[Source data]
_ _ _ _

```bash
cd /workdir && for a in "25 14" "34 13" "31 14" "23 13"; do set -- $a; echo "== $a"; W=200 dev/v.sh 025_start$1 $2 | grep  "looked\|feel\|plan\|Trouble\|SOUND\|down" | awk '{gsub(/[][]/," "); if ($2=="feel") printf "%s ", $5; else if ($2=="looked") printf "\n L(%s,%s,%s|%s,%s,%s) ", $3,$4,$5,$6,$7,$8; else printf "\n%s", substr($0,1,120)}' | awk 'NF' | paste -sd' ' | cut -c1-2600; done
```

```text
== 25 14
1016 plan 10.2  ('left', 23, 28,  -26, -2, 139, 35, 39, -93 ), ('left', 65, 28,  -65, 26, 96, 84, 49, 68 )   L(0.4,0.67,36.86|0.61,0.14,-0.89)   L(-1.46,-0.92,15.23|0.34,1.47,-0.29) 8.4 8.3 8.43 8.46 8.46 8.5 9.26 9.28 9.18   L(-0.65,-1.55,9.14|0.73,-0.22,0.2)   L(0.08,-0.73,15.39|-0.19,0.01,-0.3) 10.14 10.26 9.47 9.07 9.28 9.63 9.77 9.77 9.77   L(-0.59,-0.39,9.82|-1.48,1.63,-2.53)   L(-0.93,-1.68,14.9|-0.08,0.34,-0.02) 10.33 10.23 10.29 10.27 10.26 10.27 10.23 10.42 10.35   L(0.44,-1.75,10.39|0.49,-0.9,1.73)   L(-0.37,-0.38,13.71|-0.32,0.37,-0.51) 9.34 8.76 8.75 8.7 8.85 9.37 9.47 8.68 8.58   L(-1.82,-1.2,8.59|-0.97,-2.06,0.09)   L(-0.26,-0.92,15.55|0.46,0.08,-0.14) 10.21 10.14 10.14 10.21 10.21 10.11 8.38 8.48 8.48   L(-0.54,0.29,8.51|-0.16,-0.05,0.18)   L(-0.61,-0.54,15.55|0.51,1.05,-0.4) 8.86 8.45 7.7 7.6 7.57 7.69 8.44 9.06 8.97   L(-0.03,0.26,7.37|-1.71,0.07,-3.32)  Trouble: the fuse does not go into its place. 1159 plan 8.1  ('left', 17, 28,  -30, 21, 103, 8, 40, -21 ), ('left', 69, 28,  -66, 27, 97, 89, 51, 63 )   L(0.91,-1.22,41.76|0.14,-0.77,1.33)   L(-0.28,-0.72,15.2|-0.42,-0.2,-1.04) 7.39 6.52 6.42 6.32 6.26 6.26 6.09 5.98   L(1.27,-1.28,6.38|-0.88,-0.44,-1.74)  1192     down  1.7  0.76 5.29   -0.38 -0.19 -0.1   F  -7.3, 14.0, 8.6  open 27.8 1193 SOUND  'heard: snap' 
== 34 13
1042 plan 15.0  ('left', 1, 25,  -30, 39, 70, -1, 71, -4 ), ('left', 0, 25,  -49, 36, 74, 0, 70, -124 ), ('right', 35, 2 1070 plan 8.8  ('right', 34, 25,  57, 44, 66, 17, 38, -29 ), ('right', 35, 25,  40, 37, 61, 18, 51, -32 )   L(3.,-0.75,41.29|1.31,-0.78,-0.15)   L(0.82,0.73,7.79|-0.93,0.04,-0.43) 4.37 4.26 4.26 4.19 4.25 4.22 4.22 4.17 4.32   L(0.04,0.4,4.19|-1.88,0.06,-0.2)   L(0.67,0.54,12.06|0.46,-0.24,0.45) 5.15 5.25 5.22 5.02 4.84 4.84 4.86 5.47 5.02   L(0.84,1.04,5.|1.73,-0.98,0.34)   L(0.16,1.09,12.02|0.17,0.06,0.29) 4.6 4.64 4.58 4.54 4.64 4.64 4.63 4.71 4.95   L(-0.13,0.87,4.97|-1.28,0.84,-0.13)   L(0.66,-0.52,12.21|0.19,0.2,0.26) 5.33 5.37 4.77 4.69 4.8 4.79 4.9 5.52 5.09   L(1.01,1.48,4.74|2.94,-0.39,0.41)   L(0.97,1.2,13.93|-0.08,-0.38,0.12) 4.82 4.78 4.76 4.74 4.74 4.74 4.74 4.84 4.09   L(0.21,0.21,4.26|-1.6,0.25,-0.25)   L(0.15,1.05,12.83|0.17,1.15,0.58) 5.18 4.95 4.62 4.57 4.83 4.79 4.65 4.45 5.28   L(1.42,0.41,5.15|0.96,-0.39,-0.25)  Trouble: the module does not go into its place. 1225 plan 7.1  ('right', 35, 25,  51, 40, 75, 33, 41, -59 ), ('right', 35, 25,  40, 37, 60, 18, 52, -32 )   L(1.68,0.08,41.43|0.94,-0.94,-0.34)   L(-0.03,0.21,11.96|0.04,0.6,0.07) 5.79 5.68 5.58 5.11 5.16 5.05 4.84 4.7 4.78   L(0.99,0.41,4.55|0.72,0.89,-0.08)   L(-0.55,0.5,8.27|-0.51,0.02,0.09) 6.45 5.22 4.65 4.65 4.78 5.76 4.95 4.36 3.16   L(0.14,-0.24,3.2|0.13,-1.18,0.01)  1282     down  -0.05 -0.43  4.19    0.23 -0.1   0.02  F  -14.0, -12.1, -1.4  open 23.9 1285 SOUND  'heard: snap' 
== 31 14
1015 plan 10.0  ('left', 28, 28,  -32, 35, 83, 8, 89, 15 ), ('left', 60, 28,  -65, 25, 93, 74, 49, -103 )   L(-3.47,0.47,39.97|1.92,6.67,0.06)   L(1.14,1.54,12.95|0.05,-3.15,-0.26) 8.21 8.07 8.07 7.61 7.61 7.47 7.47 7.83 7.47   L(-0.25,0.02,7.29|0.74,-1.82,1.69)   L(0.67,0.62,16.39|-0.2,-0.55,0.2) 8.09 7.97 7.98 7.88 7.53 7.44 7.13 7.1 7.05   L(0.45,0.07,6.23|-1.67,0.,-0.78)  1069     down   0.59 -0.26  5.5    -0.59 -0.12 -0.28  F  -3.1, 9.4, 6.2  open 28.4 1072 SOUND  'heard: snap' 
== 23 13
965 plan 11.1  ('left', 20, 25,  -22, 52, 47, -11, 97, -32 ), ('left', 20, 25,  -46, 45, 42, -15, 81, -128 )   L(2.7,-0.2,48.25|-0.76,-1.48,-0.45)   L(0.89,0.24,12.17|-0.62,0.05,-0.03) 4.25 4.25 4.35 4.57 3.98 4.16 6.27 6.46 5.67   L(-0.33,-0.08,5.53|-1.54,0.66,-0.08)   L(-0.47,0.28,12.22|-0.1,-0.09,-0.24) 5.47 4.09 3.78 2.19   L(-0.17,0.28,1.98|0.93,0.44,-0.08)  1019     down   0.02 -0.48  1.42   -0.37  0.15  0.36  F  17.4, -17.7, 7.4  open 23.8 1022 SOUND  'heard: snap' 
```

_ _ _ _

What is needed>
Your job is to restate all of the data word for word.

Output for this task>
```bash
cd /workdir && for a in "25 14" "34 13" "31 14" "23 13"; do set -- $a; echo "== $a"; W=200 dev/v.sh 025_start$1 $2 | grep  "looked\|feel\|plan\|Trouble\|SOUND\|down" | awk '{gsub(/[][]/," "); if ($2=="feel") printf "%s ", $5; else if ($2=="looked") printf "\n L(%s,%s,%s|%s,%s,%s) ", $3,$4,$5,$6,$7,$8; else printf "\n%s", substr($0,1,120)}' | awk 'NF' | paste -sd' ' | cut -c1-2600; done
```

```text
== 25 14
1016 plan 10.2  ('left', 23, 28,  -26, -2, 139, 35, 39, -93 ), ('left', 65, 28,  -65, 26, 96, 84, 49, 68 )   L(0.4,0.67,36.86|0.61,0.14,-0.89)   L(-1.46,-0.92,15.23|0.34,1.47,-0.29) 8.4 8.3 8.43 8.46 8.46 8.5 9.26 9.28 9.18   L(-0.65,-1.55,9.14|0.73,-0.22,0.2)   L(0.08,-0.73,15.39|-0.19,0.01,-0.3) 10.14 10.26 9.47 9.07 9.28 9.63 9.77 9.77 9.77   L(-0.59,-0.39,9.82|-1.48,1.63,-2.53)   L(-0.93,-1.68,14.9|-0.08,0.34,-0.02) 10.33 10.23 10.29 10.27 10.26 10.27 10.23 10.42 10.35   L(0.44,-1.75,10.39|0.49,-0.9,1.73)   L(-0.37,-0.38,13.71|-0.32,0.37,-0.51) 9.34 8.76 8.75 8.7 8.85 9.37 9.47 8.68 8.58   L(-1.82,-1.2,8.59|-0.97,-2.06,0.09)   L(-0.26,-0.92,15.55|0.46,0.08,-0.14) 10.21 10.14 10.14 10.21 10.21 10.11 8.38 8.48 8.48   L(-0.54,0.29,8.51|-0.16,-0.05,0.18)   L(-0.61,-0.54,15.55|0.51,1.05,-0.4) 8.86 8.45 7.7 7.6 7.57 7.69 8.44 9.06 8.97   L(-0.03,0.26,7.37|-1.71,0.07,-3.32)  Trouble: the fuse does not go into its place. 1159 plan 8.1  ('left', 17, 28,  -30, 21, 103, 8, 40, -21 ), ('left', 69, 28,  -66, 27, 97, 89, 51, 63 )   L(0.91,-1.22,41.76|0.14,-0.77,1.33)   L(-0.28,-0.72,15.2|-0.42,-0.2,-1.04) 7.39 6.52 6.42 6.32 6.26 6.26 6.09 5.98   L(1.27,-1.28,6.38|-0.88,-0.44,-1.74)  1192     down  1.7  0.76 5.29   -0.38 -0.19 -0.1   F  -7.3, 14.0, 8.6  open 27.8 1193 SOUND  'heard: snap' 
== 34 13
1042 plan 15.0  ('left', 1, 25,  -30, 39, 70, -1, 71, -4 ), ('left', 0, 25,  -49, 36, 74, 0, 70, -124 ), ('right', 35, 2 1070 plan 8.8  ('right', 34, 25,  57, 44, 66, 17, 38, -29 ), ('right', 35, 25,  40, 37, 61, 18, 51, -32 )   L(3.,-0.75,41.29|1.31,-0.78,-0.15)   L(0.82,0.73,7.79|-0.93,0.04,-0.43) 4.37 4.26 4.26 4.19 4.25 4.22 4.22 4.17 4.32   L(0.04,0.4,4.19|-1.88,0.06,-0.2)   L(0.67,0.54,12.06|0.46,-0.24,0.45) 5.15 5.25 5.22 5.02 4.84 4.84 4.86 5.47 5.02   L(0.84,1.04,5.|1.73,-0.98,0.34)   L(0.16,1.09,12.02|0.17,0.06,0.29) 4.6 4.64 4.58 4.54 4.64 4.64 4.63 4.71 4.95   L(-0.13,0.87,4.97|-1.28,0.84,-0.13)   L(0.66,-0.52,12.21|0.19,0.2,0.26) 5.33 5.37 4.77 4.69 4.8 4.79 4.9 5.52 5.09   L(1.01,1.48,4.74|2.94,-0.39,0.41)   L(0.97,1.2,13.93|-0.08,-0.38,0.12) 4.82 4.78 4.76 4.74 4.74 4.74 4.74 4.84 4.09   L(0.21,0.21,4.26|-1.6,0.25,-0.25)   L(0.15,1.05,12.83|0.17,1.15,0.58) 5.18 4.95 4.62 4.57 4.83 4.79 4.65 4.45 5.28   L(1.42,0.41,5.15|0.96,-0.39,-0.25)  Trouble: the module does not go into its place. 1225 plan 7.1  ('right', 35, 25,  51, 40, 75, 33, 41, -59 ), ('right', 35, 25,  40, 37, 60, 18, 52, -32 )   L(1.68,0.08,41.43|0.94,-0.94,-0.34)   L(-0.03,0.21,11.96|0.04,0.6,0.07) 5.79 5.68 5.58 5.11 5.16 5.05 4.84 4.7 4.78   L(0.99,0.41,4.55|0.72,0.89,-0.08)   L(-0.55,0.5,8.27|-0.51,0.02,0.09) 6.45 5.22 4.65 4.65 4.78 5.76 4.95 4.36 3.16   L(0.14,-0.24,3.2|0.13,-1.18,0.01)  1282     down  -0.05 -0.43  4.19    0.23 -0.1   0.02  F  -14.0, -12.1, -1.4  open 23.9 1285 SOUND  'heard: snap' 
== 31 14
1015 plan 10.0  ('left', 28, 28,  -32, 35, 83, 8, 89, 15 ), ('left', 60, 28,  -65, 25, 93, 74, 49, -103 )   L(-3.47,0.47,39.97|1.92,6.67,0.06)   L(1.14,1.54,12.95|0.05,-3.15,-0.26) 8.21 8.07 8.07 7.61 7.61 7.47 7.47 7.83 7.47   L(-0.25,0.02,7.29|0.74,-1.82,1.69)   L(0.67,0.62,16.39|-0.2,-0.55,0.2) 8.09 7.97 7.98 7.88 7.53 7.44 7.13 7.1 7.05   L(0.45,0.07,6.23|-1.67,0.,-0.78)  1069     down   0.59 -0.26  5.5    -0.59 -0.12 -0.28  F  -3.1, 9.4, 6.2  open 28.4 1072 SOUND  'heard: snap' 
== 23 13
965 plan 11.1  ('left', 20, 25,  -22, 52, 47, -11, 97, -32 ), ('left', 20, 25,  -46, 45, 42, -15, 81, -128 )   L(2.7,-0.2,48.25|-0.76,-1.48,-0.45)   L(0.89,0.24,12.17|-0.62,0.05,-0.03) 4.25 4.25 4.35 4.57 3.98 4.16 6.27 6.46 5.67   L(-0.33,-0.08,5.53|-1.54,0.66,-0.08)   L(-0.47,0.28,12.22|-0.1,-0.09,-0.24) 5.47 4.09 3.78 2.19   L(-0.17,0.28,1.98|0.93,0.44,-0.08)  1019     down   0.02 -0.48  1.42   -0.37  0.15  0.36  F  17.4, -17.7, 7.4  open 23.8 1022 SOUND  'heard: snap' 
```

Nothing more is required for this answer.